Remark 4.3 (Countable additivity).

Let $p\in(1,\infty)$ . Then, any cylindrical random measure $\mu\in L(C_{0}(\mathbb{R}_{>0}),L^{p}(\Omega))$ is ‘almost’ countably additive in the following sense: for any sequence of disjoint sets $A_{i}\in\mathcal{B}(\mathbb{R}_{>0})$ ,

(39)

\mu\Big{(}\bigcup_{i}A_{i}\Big{)}=\sum_{i}\mu(A_{i})

up to a null set, which may depend on the sequence $A_{i}$ . If $\mu$ is non-cylindrical, i.e., $\mu\in L^{p}(\Omega,\mathcal{M}(\mathbb{R}_{>0}))$ , the null set can be chosen independently of the sequence $A_{i}$ . This difference is minor in financial applications.

Cylindrically measure-valued processes can be constructed by solving cylindrical stochastic evolution equations, as shown next. The corresponding theory has been developed in Theorem 3.4. For financial applications, the two most important cases are where the semigroup acts via right-shifts on $C_{0}(\mathbb{R}_{>0})$ and where the semigroup acts trivially as the identity on $C_{0}(\mathbb{R}_{>0})$ . Note that right-shifts on $C_{0}(\mathbb{R}_{>0})$ correspond to left-shifts on the dual space $\mathcal{M}(\mathbb{R}_{>0})$ , in line with the Heath–Jarrow–Morton framework.

Corollary 4.4 (Cylindrically measure-valued evolution equations).

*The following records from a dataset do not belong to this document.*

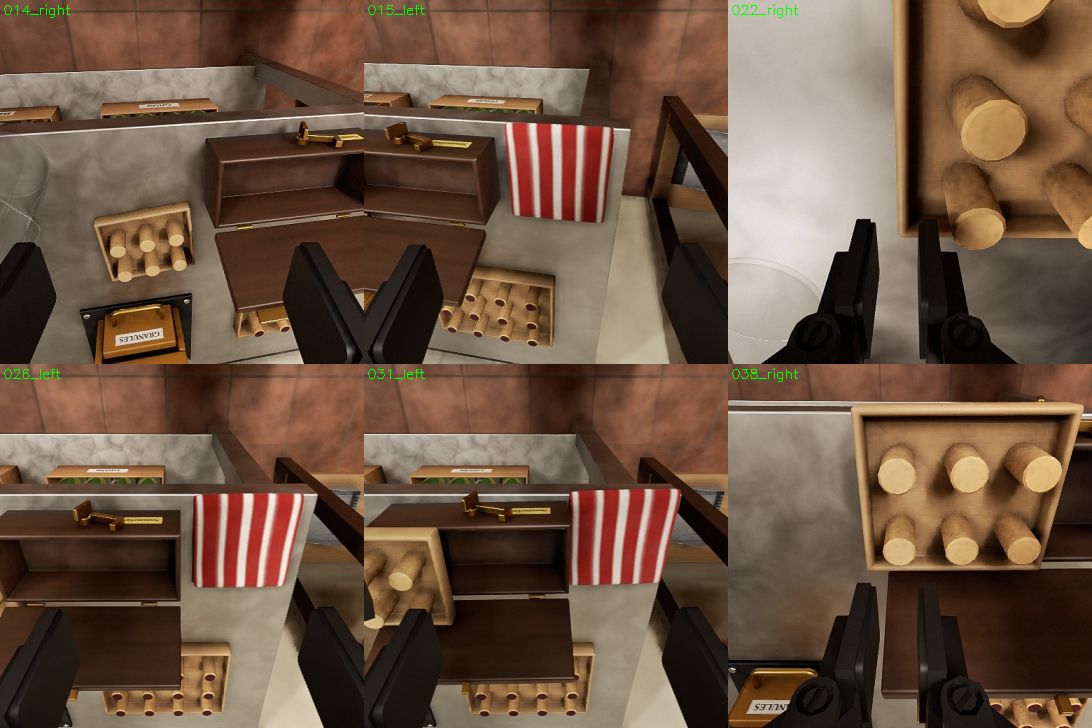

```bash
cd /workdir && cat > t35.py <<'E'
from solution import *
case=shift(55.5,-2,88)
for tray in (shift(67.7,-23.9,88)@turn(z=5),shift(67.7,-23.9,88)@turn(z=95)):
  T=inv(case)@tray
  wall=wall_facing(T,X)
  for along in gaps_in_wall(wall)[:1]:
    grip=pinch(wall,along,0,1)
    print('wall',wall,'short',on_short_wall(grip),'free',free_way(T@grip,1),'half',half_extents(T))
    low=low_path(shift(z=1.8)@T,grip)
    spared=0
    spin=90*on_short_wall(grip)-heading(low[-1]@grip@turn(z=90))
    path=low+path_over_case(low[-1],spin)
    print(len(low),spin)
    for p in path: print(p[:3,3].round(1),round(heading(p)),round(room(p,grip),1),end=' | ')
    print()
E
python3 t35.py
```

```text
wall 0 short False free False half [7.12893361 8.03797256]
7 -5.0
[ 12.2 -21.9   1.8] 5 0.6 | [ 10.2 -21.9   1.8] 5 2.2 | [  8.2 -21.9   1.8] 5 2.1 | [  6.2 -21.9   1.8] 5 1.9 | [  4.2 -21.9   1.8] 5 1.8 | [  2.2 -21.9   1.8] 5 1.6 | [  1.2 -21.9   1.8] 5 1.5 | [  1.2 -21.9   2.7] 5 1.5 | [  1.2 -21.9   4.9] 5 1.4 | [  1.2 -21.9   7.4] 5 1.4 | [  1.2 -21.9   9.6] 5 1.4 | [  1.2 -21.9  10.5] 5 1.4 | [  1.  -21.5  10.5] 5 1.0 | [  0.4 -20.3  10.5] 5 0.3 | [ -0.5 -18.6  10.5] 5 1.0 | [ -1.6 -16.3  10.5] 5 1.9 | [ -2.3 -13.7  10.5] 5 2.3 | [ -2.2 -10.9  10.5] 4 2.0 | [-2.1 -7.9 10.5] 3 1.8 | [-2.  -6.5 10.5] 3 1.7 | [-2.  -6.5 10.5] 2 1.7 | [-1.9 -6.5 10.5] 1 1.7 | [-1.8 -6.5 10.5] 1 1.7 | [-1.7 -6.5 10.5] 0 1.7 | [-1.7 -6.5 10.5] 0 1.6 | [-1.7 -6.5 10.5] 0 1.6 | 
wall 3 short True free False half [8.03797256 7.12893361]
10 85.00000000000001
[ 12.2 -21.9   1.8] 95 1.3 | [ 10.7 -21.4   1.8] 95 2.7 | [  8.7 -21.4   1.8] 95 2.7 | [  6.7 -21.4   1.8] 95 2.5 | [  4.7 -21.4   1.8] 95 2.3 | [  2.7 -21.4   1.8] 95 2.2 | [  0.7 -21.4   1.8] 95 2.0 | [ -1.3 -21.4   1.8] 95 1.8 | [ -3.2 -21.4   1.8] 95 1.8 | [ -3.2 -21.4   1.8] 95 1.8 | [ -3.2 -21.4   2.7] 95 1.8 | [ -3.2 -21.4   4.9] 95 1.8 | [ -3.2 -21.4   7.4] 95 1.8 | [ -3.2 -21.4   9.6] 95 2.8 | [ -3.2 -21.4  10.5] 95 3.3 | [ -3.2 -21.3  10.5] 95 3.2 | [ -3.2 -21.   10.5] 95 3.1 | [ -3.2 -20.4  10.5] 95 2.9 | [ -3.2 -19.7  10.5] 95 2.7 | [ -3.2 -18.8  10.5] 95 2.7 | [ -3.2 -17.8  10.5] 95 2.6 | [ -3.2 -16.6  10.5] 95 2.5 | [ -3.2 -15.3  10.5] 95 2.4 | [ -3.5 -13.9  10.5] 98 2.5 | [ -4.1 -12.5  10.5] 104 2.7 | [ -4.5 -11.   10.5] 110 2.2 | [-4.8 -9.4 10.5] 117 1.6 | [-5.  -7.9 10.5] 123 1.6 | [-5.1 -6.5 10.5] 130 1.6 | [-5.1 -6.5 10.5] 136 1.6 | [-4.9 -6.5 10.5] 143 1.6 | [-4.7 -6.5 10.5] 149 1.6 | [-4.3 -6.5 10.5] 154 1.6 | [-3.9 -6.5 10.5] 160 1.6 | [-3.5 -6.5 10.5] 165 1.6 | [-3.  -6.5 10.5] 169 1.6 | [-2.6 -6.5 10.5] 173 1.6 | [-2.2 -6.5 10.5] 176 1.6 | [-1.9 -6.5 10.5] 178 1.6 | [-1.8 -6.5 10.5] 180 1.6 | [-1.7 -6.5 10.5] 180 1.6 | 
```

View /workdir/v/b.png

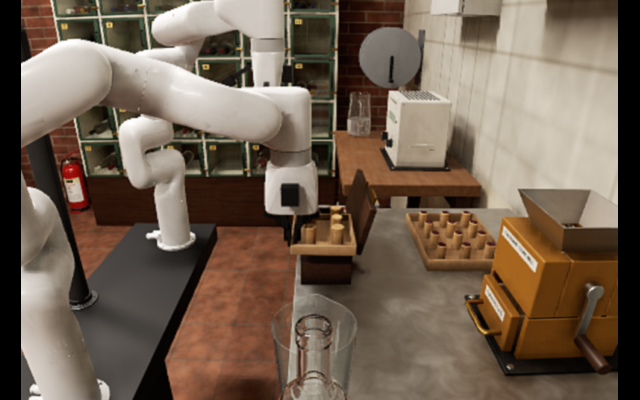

Let $S:\mathbb{R}_{\geq 0}\to L(C_{0}(\mathbb{R}_{>0}))$ be a strongly continuous semigroup, let $X_{0}\in L(C_{0}(\mathbb{R}_{>0}),L^{2}(\Omega,\mathcal{F}_{0},\mathbb{P}))$ , and let $F$ and $B$ be Lipschitz functions

(40)		$\displaystyle F:L(C_{0}(\mathbb{R}_{>0}),C_{\mathbb{F}}([0,T],L^{2}(\Omega)))$	$\displaystyle\to L(C_{0}(\mathbb{R}_{>0}),C_{\mathbb{F}}([0,T],L^{2}(\Omega))),$
(41)		$\displaystyle G:L(C_{0}(\mathbb{R}_{>0}),C_{\mathbb{F}}([0,T],L^{2}(\Omega)))$	$\displaystyle\to L(C_{0}(\mathbb{R}_{>0}),C_{\mathbb{F}}([0,T],L^{2}(\Omega,U))).$

Then, there exists a unique $X\in L(C_{0}(\mathbb{R}_{>0}),C_{\mathbb{F}}([0,T],L^{2}(\Omega)))$ which satisfies for all $t\in[0,T]$ that

(42)

X_{t}=S_{t}^{*}X_{0}+\int_{0}^{t}S_{t-s}^{*}F(X)_{s}ds+\int_{0}^{t}S_{t-s}^{*}G(X)_{s}dW_{s}.

Proof.

This is a special case of Theorem 3.4. ∎

We next describe financial term structure models where the collection of forward rates is given by a cylindrically measure-valued process, as given by Corollary 4.4 above. Then, the prices of bonds or futures are obtained as usual by integration of maturities and exponentiation, i.e., by the application of cylindrical functionals. This yields a large financial market, whose tradeable assets are cylindrical functionals of a cylindrical process. Besides the minimal assumption that linear combinations of tradeable assets are tradeable, there is little extra structure imposed. In particular, it is not assumed that the tradeable assets constitute a non-cylindrical process, and this assumption would also be lacking an economic foundation.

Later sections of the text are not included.